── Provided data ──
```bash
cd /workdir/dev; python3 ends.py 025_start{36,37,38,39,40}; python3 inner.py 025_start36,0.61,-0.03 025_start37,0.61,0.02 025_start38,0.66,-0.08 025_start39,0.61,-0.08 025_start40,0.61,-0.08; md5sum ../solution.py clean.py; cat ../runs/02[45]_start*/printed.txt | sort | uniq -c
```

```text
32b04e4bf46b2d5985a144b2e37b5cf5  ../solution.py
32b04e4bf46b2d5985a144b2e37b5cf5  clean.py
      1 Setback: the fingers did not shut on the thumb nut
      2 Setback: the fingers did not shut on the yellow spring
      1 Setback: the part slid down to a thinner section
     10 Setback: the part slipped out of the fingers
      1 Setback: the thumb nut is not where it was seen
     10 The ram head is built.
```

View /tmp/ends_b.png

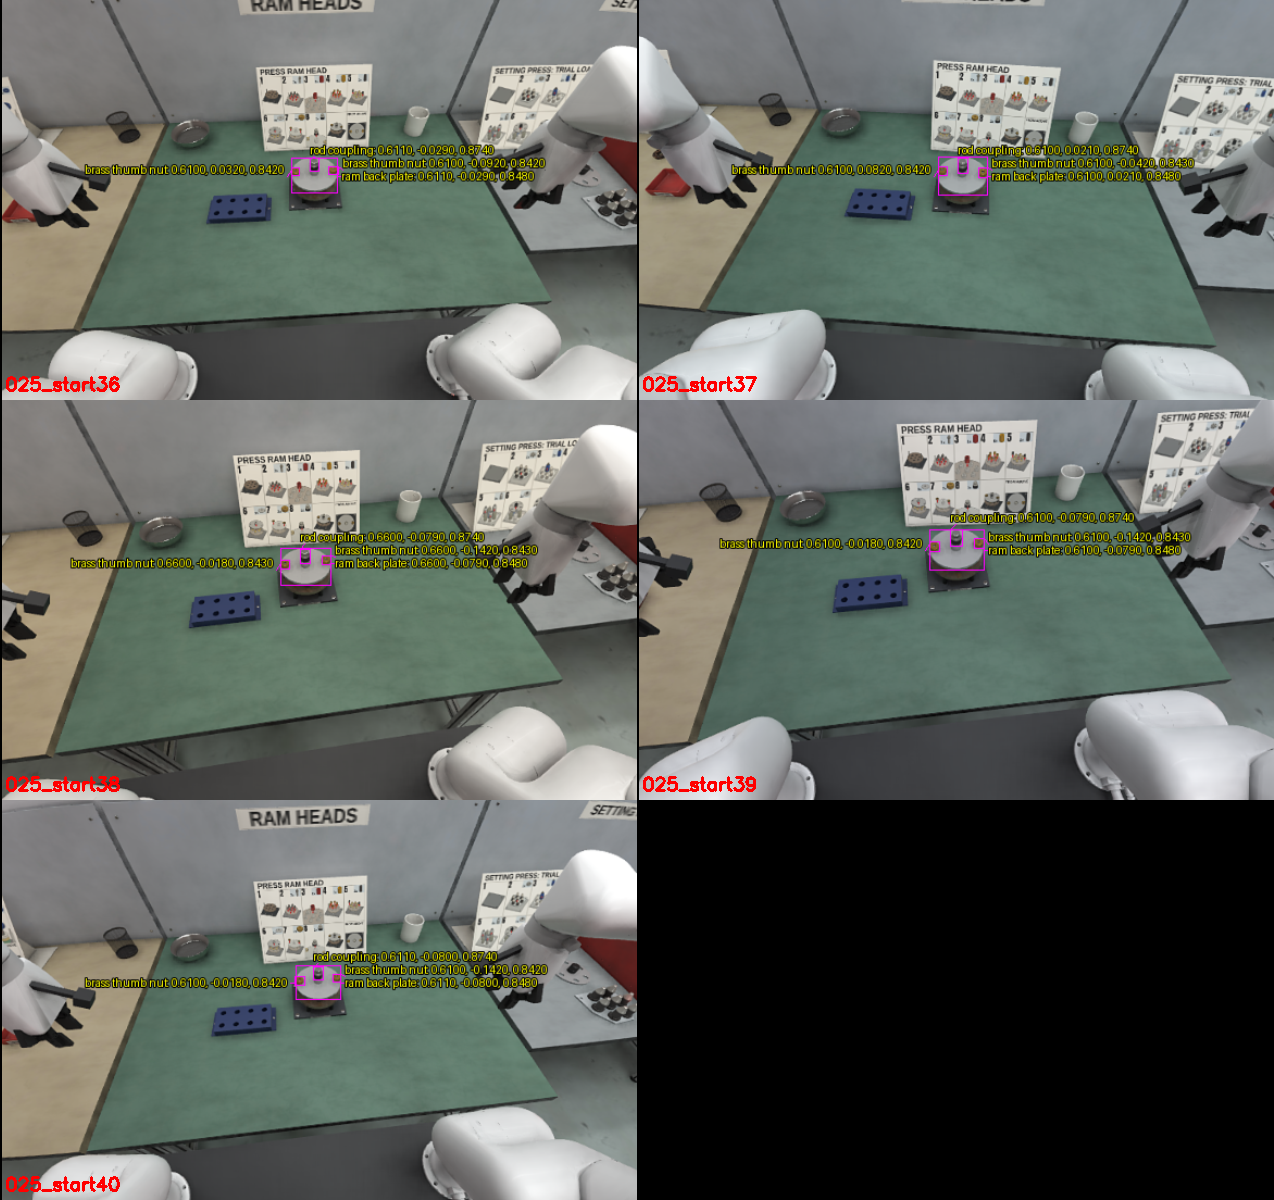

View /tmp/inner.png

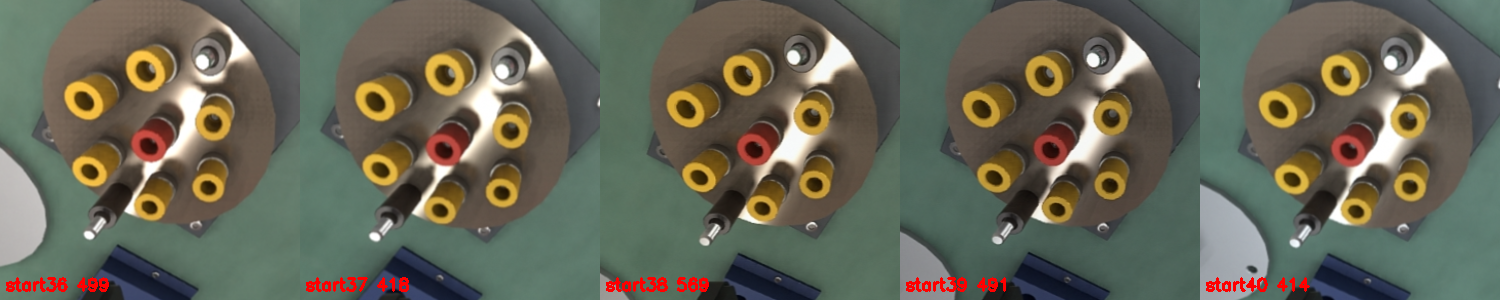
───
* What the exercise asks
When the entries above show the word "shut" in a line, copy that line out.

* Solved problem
      1 Setback: the fingers did not shut on the thumb nut
      2 Setback: the fingers did not shut on the yellow spring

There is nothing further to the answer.